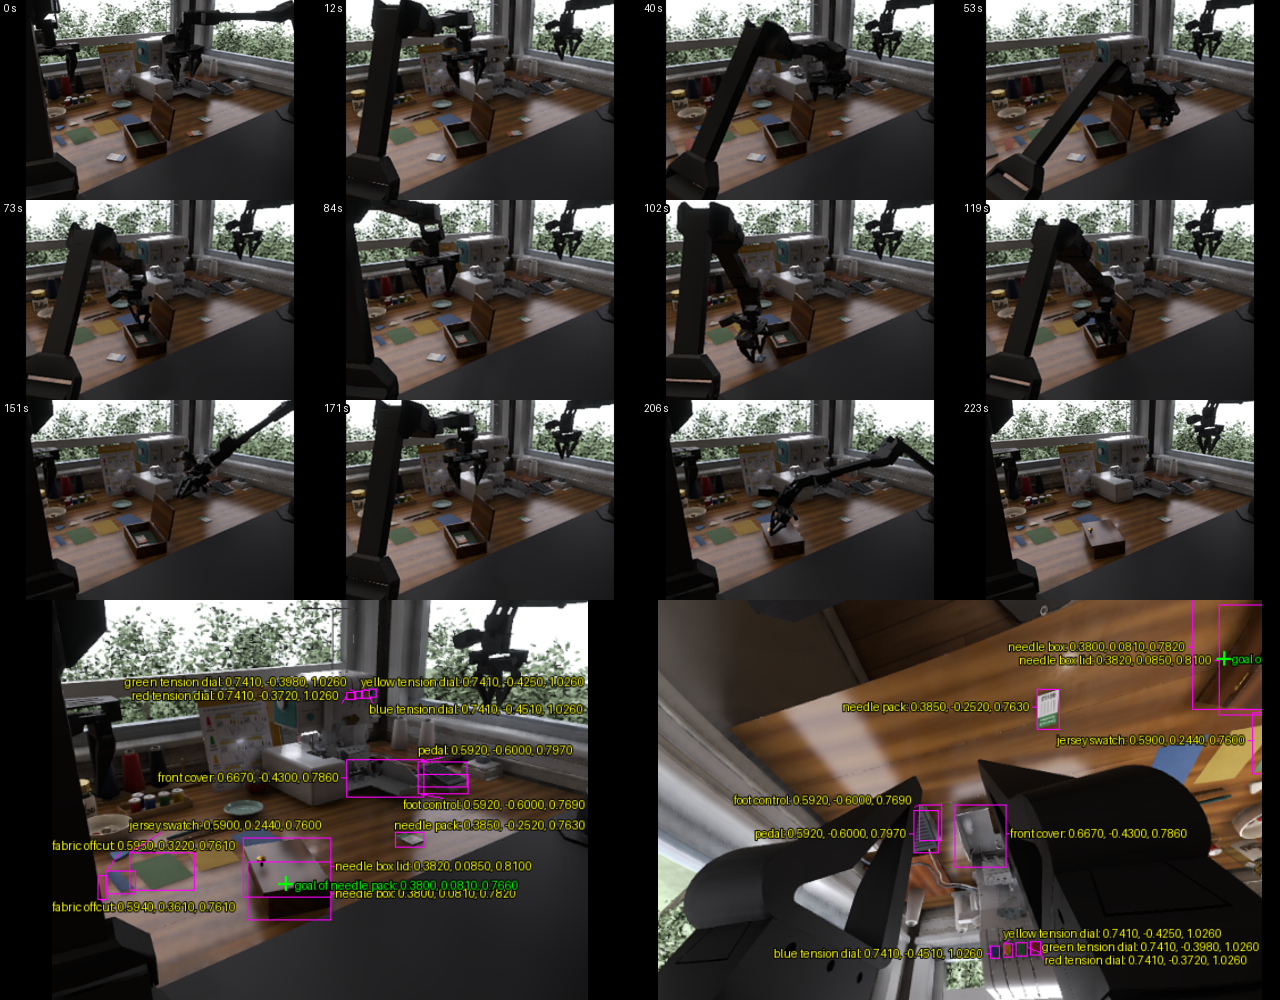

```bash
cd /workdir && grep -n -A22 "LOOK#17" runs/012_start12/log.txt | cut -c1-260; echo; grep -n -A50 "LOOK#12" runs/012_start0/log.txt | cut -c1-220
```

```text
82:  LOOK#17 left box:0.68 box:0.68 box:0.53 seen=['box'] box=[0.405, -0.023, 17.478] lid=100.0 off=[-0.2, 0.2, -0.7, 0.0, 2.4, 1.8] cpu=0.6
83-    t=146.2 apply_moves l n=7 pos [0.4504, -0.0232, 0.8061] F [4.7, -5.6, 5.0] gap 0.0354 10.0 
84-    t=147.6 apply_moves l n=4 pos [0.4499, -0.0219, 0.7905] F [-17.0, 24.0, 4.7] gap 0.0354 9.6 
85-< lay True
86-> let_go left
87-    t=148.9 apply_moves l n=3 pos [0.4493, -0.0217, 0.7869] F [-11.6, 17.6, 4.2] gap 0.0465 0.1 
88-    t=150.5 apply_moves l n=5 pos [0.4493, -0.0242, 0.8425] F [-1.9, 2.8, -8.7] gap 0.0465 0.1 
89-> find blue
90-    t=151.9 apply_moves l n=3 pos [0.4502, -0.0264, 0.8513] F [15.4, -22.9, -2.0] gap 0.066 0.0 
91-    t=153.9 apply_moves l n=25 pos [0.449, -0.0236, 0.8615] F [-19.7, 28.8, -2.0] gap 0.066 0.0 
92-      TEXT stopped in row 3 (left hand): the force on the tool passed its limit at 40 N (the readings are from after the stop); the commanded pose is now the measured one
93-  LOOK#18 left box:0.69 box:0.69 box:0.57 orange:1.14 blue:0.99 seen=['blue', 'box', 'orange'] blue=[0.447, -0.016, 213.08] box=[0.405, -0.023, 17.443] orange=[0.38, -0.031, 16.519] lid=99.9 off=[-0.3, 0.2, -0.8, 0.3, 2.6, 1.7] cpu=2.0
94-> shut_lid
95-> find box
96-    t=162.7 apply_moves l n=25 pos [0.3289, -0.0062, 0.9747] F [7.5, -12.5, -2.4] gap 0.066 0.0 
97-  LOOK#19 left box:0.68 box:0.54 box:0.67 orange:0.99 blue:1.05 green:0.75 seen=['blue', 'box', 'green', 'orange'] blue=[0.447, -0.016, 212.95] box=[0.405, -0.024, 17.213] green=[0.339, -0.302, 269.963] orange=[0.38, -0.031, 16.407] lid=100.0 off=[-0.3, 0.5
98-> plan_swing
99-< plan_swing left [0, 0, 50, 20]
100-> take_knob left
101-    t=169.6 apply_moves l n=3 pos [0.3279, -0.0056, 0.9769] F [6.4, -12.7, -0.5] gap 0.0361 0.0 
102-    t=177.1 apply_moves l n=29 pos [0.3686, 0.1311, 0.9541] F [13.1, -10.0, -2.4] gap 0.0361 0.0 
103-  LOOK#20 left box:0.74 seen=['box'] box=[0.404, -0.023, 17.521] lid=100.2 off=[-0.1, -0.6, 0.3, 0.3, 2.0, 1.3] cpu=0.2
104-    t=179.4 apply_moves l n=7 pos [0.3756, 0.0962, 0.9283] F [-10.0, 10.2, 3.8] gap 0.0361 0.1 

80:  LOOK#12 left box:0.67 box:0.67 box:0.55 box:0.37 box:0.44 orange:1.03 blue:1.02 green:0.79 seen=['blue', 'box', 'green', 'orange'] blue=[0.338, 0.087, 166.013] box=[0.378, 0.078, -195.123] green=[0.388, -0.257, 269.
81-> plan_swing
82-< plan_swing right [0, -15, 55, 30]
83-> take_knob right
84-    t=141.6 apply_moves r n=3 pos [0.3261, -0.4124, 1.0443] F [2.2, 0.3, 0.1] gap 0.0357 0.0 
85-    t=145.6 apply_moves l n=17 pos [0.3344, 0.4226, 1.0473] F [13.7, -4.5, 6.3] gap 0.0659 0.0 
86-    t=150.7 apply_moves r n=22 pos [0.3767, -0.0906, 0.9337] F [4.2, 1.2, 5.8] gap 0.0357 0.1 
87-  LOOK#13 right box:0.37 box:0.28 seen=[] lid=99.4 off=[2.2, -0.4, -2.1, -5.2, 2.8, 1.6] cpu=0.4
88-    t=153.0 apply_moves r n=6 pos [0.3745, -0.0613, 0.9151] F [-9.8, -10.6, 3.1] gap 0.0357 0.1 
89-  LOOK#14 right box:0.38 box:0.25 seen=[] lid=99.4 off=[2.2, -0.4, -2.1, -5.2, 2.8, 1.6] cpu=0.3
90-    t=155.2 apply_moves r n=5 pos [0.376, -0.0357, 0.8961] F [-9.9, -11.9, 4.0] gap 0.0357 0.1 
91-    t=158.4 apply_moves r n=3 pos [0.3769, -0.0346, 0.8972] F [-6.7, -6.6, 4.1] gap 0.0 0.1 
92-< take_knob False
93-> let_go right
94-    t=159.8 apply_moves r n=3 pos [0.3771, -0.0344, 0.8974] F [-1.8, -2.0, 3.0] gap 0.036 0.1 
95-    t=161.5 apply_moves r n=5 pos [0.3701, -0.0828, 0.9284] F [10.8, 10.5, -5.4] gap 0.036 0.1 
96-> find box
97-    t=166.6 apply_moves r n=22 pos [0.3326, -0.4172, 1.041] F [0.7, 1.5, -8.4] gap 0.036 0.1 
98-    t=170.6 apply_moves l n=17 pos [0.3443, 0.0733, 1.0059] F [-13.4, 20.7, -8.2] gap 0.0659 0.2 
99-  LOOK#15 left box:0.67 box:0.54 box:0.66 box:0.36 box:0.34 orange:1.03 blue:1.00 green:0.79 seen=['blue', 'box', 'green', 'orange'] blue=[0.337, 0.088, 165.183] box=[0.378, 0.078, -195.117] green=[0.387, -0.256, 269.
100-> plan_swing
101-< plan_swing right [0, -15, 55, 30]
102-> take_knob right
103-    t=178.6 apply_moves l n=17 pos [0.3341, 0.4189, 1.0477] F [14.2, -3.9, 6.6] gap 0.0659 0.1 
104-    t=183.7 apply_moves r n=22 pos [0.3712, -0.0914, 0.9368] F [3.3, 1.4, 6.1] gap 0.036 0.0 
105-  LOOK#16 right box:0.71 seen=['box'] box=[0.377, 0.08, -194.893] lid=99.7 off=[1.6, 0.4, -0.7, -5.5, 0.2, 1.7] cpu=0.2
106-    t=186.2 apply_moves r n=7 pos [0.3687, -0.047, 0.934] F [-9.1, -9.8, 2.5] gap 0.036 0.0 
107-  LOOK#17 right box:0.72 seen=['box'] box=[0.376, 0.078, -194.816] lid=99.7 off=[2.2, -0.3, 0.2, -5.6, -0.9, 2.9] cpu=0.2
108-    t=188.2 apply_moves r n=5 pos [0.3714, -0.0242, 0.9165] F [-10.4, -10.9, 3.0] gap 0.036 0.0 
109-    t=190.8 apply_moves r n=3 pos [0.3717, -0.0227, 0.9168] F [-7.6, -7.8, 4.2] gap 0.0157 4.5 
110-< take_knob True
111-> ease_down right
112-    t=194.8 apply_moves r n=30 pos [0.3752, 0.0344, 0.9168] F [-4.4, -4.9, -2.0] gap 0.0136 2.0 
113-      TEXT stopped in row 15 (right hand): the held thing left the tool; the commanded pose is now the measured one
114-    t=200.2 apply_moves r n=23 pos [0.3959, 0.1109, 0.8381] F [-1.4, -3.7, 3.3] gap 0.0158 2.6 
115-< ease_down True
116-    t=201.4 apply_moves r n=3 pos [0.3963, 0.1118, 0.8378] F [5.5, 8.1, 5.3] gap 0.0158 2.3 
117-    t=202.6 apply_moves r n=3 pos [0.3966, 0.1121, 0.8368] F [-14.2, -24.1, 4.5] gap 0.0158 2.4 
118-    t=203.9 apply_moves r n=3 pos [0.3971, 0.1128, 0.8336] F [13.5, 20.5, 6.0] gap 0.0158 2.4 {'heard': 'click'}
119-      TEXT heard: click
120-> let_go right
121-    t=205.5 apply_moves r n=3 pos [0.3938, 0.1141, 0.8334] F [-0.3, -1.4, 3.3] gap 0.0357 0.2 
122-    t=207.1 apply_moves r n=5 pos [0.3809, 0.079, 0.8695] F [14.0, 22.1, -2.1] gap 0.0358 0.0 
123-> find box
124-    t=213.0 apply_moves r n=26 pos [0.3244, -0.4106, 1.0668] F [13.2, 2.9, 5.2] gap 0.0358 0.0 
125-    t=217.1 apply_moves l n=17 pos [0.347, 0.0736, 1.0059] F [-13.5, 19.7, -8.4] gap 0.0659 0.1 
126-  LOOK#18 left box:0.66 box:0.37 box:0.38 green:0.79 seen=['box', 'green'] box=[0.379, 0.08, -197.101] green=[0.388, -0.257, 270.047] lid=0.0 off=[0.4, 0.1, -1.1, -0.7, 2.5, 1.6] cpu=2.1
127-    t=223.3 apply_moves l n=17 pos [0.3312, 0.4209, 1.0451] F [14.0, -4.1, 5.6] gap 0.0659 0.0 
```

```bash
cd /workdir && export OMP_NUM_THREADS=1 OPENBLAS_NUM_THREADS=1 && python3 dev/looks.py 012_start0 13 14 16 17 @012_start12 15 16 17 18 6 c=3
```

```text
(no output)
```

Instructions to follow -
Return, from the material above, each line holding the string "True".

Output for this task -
85-< lay True
110-< take_knob True
115-< ease_down True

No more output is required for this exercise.